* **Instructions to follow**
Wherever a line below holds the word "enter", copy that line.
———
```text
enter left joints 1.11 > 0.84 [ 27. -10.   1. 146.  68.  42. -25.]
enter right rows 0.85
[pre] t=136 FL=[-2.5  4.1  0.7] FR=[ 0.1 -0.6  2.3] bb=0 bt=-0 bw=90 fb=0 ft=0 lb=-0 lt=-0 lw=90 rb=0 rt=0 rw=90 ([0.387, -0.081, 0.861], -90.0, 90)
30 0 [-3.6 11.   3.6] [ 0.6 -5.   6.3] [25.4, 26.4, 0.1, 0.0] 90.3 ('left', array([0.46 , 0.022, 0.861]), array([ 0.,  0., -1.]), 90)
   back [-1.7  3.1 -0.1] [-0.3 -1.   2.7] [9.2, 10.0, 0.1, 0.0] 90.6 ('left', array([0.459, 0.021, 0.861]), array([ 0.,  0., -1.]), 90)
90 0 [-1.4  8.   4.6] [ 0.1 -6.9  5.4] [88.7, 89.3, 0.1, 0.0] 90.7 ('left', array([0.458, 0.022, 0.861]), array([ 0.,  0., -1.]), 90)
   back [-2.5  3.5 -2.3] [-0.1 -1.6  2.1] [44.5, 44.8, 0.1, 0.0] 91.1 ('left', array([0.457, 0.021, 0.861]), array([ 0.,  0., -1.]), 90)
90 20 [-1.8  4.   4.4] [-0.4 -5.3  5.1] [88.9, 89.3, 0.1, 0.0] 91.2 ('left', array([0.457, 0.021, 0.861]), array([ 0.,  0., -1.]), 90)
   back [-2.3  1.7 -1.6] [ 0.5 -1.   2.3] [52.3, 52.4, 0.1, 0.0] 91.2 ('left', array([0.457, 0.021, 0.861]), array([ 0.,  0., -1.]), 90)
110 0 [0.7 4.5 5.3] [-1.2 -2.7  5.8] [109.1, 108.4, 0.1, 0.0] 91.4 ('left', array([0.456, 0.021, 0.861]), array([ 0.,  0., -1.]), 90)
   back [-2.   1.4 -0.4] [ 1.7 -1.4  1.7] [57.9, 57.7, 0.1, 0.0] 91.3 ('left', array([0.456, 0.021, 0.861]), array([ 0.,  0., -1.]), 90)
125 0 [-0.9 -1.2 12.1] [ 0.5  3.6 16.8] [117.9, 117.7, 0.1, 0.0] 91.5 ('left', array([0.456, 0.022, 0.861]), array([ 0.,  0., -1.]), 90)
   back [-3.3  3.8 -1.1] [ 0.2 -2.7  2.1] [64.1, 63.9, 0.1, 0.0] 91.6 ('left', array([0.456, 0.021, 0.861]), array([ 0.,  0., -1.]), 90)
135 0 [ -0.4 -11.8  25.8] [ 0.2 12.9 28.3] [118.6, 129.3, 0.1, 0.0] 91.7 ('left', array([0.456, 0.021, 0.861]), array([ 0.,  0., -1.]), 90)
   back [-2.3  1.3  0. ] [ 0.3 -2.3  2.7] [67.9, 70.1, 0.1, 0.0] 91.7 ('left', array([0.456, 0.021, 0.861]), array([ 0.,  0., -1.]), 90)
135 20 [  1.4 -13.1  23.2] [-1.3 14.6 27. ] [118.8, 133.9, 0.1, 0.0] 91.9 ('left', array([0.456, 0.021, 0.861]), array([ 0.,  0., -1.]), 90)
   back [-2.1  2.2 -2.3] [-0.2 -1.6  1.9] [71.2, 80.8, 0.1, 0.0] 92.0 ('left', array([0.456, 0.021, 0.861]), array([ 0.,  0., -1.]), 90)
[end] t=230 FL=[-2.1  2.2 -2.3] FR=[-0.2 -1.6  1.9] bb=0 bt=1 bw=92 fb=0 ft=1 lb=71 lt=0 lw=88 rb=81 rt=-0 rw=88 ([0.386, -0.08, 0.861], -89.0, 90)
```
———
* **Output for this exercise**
enter left joints 1.11 > 0.84 [ 27. -10.   1. 146.  68.  42. -25.]
enter right rows 0.85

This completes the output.